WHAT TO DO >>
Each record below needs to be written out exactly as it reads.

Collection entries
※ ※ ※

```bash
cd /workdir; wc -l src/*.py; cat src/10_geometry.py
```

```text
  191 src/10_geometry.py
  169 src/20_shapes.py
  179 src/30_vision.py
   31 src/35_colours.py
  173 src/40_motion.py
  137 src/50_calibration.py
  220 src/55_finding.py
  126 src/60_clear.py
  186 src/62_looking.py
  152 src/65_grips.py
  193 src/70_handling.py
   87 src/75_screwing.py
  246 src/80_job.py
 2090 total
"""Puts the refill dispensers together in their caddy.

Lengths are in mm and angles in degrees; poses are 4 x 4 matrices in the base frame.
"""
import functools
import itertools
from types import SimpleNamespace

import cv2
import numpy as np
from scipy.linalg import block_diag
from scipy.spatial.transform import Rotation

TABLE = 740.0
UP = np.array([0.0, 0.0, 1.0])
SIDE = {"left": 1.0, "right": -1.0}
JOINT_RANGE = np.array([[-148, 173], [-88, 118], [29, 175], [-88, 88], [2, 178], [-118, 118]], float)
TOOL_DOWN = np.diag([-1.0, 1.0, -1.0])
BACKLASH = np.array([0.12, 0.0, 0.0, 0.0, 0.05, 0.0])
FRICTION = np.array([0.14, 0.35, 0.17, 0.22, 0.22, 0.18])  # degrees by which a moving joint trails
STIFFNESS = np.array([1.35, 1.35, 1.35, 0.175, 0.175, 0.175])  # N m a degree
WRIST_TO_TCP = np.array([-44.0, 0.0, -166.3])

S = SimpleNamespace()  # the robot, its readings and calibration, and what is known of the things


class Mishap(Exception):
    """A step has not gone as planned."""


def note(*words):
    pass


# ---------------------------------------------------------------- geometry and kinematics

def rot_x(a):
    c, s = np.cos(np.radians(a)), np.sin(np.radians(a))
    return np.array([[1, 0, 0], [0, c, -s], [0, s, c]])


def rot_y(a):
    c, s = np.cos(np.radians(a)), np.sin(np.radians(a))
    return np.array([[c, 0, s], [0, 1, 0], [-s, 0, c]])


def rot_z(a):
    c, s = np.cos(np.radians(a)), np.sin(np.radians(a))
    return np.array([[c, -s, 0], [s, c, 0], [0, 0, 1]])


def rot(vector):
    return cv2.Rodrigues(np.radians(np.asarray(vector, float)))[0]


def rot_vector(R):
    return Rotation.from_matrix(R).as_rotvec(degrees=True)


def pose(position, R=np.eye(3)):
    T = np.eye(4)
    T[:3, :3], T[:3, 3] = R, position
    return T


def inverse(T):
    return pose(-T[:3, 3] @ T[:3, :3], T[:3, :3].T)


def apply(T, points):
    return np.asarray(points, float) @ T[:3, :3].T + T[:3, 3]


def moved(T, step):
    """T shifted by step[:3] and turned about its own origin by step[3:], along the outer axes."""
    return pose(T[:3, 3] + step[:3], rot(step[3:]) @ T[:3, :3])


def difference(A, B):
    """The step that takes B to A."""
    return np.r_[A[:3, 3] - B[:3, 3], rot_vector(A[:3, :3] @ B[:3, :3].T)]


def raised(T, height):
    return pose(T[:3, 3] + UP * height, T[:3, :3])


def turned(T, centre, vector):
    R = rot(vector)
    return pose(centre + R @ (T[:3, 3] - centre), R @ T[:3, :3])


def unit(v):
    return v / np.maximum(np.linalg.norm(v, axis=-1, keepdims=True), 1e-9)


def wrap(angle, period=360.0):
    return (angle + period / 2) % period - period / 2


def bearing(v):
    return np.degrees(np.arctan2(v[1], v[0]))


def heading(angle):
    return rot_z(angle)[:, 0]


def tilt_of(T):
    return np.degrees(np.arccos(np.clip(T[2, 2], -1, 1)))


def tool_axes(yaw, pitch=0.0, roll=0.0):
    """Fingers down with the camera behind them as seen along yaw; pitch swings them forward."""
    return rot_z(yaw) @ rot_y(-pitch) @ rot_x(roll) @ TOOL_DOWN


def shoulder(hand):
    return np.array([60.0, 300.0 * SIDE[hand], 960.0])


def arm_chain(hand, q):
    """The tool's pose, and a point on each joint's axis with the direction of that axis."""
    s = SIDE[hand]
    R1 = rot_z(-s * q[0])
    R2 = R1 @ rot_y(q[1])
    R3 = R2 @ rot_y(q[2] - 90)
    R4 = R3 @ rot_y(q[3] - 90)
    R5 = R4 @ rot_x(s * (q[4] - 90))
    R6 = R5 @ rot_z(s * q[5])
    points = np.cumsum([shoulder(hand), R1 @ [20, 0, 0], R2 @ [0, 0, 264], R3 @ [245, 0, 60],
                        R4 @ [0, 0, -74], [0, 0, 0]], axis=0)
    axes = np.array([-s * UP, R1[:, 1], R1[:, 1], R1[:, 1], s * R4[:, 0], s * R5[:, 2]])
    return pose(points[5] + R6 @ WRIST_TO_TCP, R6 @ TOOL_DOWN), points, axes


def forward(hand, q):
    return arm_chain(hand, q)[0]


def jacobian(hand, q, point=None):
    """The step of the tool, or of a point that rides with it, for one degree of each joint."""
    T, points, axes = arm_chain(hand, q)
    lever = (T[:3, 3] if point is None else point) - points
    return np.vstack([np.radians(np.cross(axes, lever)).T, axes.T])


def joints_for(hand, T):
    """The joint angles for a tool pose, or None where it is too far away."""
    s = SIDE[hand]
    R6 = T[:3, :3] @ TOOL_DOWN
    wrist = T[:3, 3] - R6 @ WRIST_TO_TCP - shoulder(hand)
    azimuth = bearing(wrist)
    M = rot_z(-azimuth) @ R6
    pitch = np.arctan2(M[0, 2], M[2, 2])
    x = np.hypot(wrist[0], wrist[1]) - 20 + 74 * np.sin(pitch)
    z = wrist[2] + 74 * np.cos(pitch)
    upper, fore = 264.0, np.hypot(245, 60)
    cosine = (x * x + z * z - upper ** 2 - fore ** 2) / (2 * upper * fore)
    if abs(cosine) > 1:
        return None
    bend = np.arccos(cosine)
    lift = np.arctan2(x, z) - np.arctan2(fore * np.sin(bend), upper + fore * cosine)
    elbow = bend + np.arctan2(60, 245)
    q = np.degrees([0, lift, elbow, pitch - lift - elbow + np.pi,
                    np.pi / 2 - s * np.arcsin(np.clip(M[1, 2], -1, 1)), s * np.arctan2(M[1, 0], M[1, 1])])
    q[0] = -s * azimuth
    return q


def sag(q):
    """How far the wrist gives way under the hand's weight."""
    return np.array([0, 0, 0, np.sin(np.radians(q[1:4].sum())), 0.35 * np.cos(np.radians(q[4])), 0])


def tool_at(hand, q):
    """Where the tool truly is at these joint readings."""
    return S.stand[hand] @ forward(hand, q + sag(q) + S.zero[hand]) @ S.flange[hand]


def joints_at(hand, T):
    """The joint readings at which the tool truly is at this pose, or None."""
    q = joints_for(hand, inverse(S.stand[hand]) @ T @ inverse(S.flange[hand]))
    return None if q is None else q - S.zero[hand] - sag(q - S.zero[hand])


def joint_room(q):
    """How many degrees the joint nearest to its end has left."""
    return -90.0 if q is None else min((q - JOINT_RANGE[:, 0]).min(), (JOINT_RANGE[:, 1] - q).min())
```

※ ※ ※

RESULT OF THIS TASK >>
```bash
cd /workdir; wc -l src/*.py; cat src/10_geometry.py
```

```text
  191 src/10_geometry.py
  169 src/20_shapes.py
  179 src/30_vision.py
   31 src/35_colours.py
  173 src/40_motion.py
  137 src/50_calibration.py
  220 src/55_finding.py
  126 src/60_clear.py
  186 src/62_looking.py
  152 src/65_grips.py
  193 src/70_handling.py
   87 src/75_screwing.py
  246 src/80_job.py
 2090 total
"""Puts the refill dispensers together in their caddy.

Lengths are in mm and angles in degrees; poses are 4 x 4 matrices in the base frame.
"""
import functools
import itertools
from types import SimpleNamespace

import cv2
import numpy as np
from scipy.linalg import block_diag
from scipy.spatial.transform import Rotation

TABLE = 740.0
UP = np.array([0.0, 0.0, 1.0])
SIDE = {"left": 1.0, "right": -1.0}
JOINT_RANGE = np.array([[-148, 173], [-88, 118], [29, 175], [-88, 88], [2, 178], [-118, 118]], float)
TOOL_DOWN = np.diag([-1.0, 1.0, -1.0])
BACKLASH = np.array([0.12, 0.0, 0.0, 0.0, 0.05, 0.0])
FRICTION = np.array([0.14, 0.35, 0.17, 0.22, 0.22, 0.18])  # degrees by which a moving joint trails
STIFFNESS = np.array([1.35, 1.35, 1.35, 0.175, 0.175, 0.175])  # N m a degree
WRIST_TO_TCP = np.array([-44.0, 0.0, -166.3])

S = SimpleNamespace()  # the robot, its readings and calibration, and what is known of the things


class Mishap(Exception):
    """A step has not gone as planned."""


def note(*words):
    pass


# ---------------------------------------------------------------- geometry and kinematics

def rot_x(a):
    c, s = np.cos(np.radians(a)), np.sin(np.radians(a))
    return np.array([[1, 0, 0], [0, c, -s], [0, s, c]])


def rot_y(a):
    c, s = np.cos(np.radians(a)), np.sin(np.radians(a))
    return np.array([[c, 0, s], [0, 1, 0], [-s, 0, c]])


def rot_z(a):
    c, s = np.cos(np.radians(a)), np.sin(np.radians(a))
    return np.array([[c, -s, 0], [s, c, 0], [0, 0, 1]])


def rot(vector):
    return cv2.Rodrigues(np.radians(np.asarray(vector, float)))[0]


def rot_vector(R):
    return Rotation.from_matrix(R).as_rotvec(degrees=True)


def pose(position, R=np.eye(3)):
    T = np.eye(4)
    T[:3, :3], T[:3, 3] = R, position
    return T


def inverse(T):
    return pose(-T[:3, 3] @ T[:3, :3], T[:3, :3].T)


def apply(T, points):
    return np.asarray(points, float) @ T[:3, :3].T + T[:3, 3]


def moved(T, step):
    """T shifted by step[:3] and turned about its own origin by step[3:], along the outer axes."""
    return pose(T[:3, 3] + step[:3], rot(step[3:]) @ T[:3, :3])


def difference(A, B):
    """The step that takes B to A."""
    return np.r_[A[:3, 3] - B[:3, 3], rot_vector(A[:3, :3] @ B[:3, :3].T)]


def raised(T, height):
    return pose(T[:3, 3] + UP * height, T[:3, :3])


def turned(T, centre, vector):
    R = rot(vector)
    return pose(centre + R @ (T[:3, 3] - centre), R @ T[:3, :3])


def unit(v):
    return v / np.maximum(np.linalg.norm(v, axis=-1, keepdims=True), 1e-9)


def wrap(angle, period=360.0):
    return (angle + period / 2) % period - period / 2


def bearing(v):
    return np.degrees(np.arctan2(v[1], v[0]))


def heading(angle):
    return rot_z(angle)[:, 0]


def tilt_of(T):
    return np.degrees(np.arccos(np.clip(T[2, 2], -1, 1)))


def tool_axes(yaw, pitch=0.0, roll=0.0):
    """Fingers down with the camera behind them as seen along yaw; pitch swings them forward."""
    return rot_z(yaw) @ rot_y(-pitch) @ rot_x(roll) @ TOOL_DOWN


def shoulder(hand):
    return np.array([60.0, 300.0 * SIDE[hand], 960.0])


def arm_chain(hand, q):
    """The tool's pose, and a point on each joint's axis with the direction of that axis."""
    s = SIDE[hand]
    R1 = rot_z(-s * q[0])
    R2 = R1 @ rot_y(q[1])
    R3 = R2 @ rot_y(q[2] - 90)
    R4 = R3 @ rot_y(q[3] - 90)
    R5 = R4 @ rot_x(s * (q[4] - 90))
    R6 = R5 @ rot_z(s * q[5])
    points = np.cumsum([shoulder(hand), R1 @ [20, 0, 0], R2 @ [0, 0, 264], R3 @ [245, 0, 60],
                        R4 @ [0, 0, -74], [0, 0, 0]], axis=0)
    axes = np.array([-s * UP, R1[:, 1], R1[:, 1], R1[:, 1], s * R4[:, 0], s * R5[:, 2]])
    return pose(points[5] + R6 @ WRIST_TO_TCP, R6 @ TOOL_DOWN), points, axes


def forward(hand, q):
    return arm_chain(hand, q)[0]


def jacobian(hand, q, point=None):
    """The step of the tool, or of a point that rides with it, for one degree of each joint."""
    T, points, axes = arm_chain(hand, q)
    lever = (T[:3, 3] if point is None else point) - points
    return np.vstack([np.radians(np.cross(axes, lever)).T, axes.T])


def joints_for(hand, T):
    """The joint angles for a tool pose, or None where it is too far away."""
    s = SIDE[hand]
    R6 = T[:3, :3] @ TOOL_DOWN
    wrist = T[:3, 3] - R6 @ WRIST_TO_TCP - shoulder(hand)
    azimuth = bearing(wrist)
    M = rot_z(-azimuth) @ R6
    pitch = np.arctan2(M[0, 2], M[2, 2])
    x = np.hypot(wrist[0], wrist[1]) - 20 + 74 * np.sin(pitch)
    z = wrist[2] + 74 * np.cos(pitch)
    upper, fore = 264.0, np.hypot(245, 60)
    cosine = (x * x + z * z - upper ** 2 - fore ** 2) / (2 * upper * fore)
    if abs(cosine) > 1:
        return None
    bend = np.arccos(cosine)
    lift = np.arctan2(x, z) - np.arctan2(fore * np.sin(bend), upper + fore * cosine)
    elbow = bend + np.arctan2(60, 245)
    q = np.degrees([0, lift, elbow, pitch - lift - elbow + np.pi,
                    np.pi / 2 - s * np.arcsin(np.clip(M[1, 2], -1, 1)), s * np.arctan2(M[1, 0], M[1, 1])])
    q[0] = -s * azimuth
    return q


def sag(q):
    """How far the wrist gives way under the hand's weight."""
    return np.array([0, 0, 0, np.sin(np.radians(q[1:4].sum())), 0.35 * np.cos(np.radians(q[4])), 0])


def tool_at(hand, q):
    """Where the tool truly is at these joint readings."""
    return S.stand[hand] @ forward(hand, q + sag(q) + S.zero[hand]) @ S.flange[hand]


def joints_at(hand, T):
    """The joint readings at which the tool truly is at this pose, or None."""
    q = joints_for(hand, inverse(S.stand[hand]) @ T @ inverse(S.flange[hand]))
    return None if q is None else q - S.zero[hand] - sag(q - S.zero[hand])


def joint_room(q):
    """How many degrees the joint nearest to its end has left."""
    return -90.0 if q is None else min((q - JOINT_RANGE[:, 0]).min(), (JOINT_RANGE[:, 1] - q).min())
```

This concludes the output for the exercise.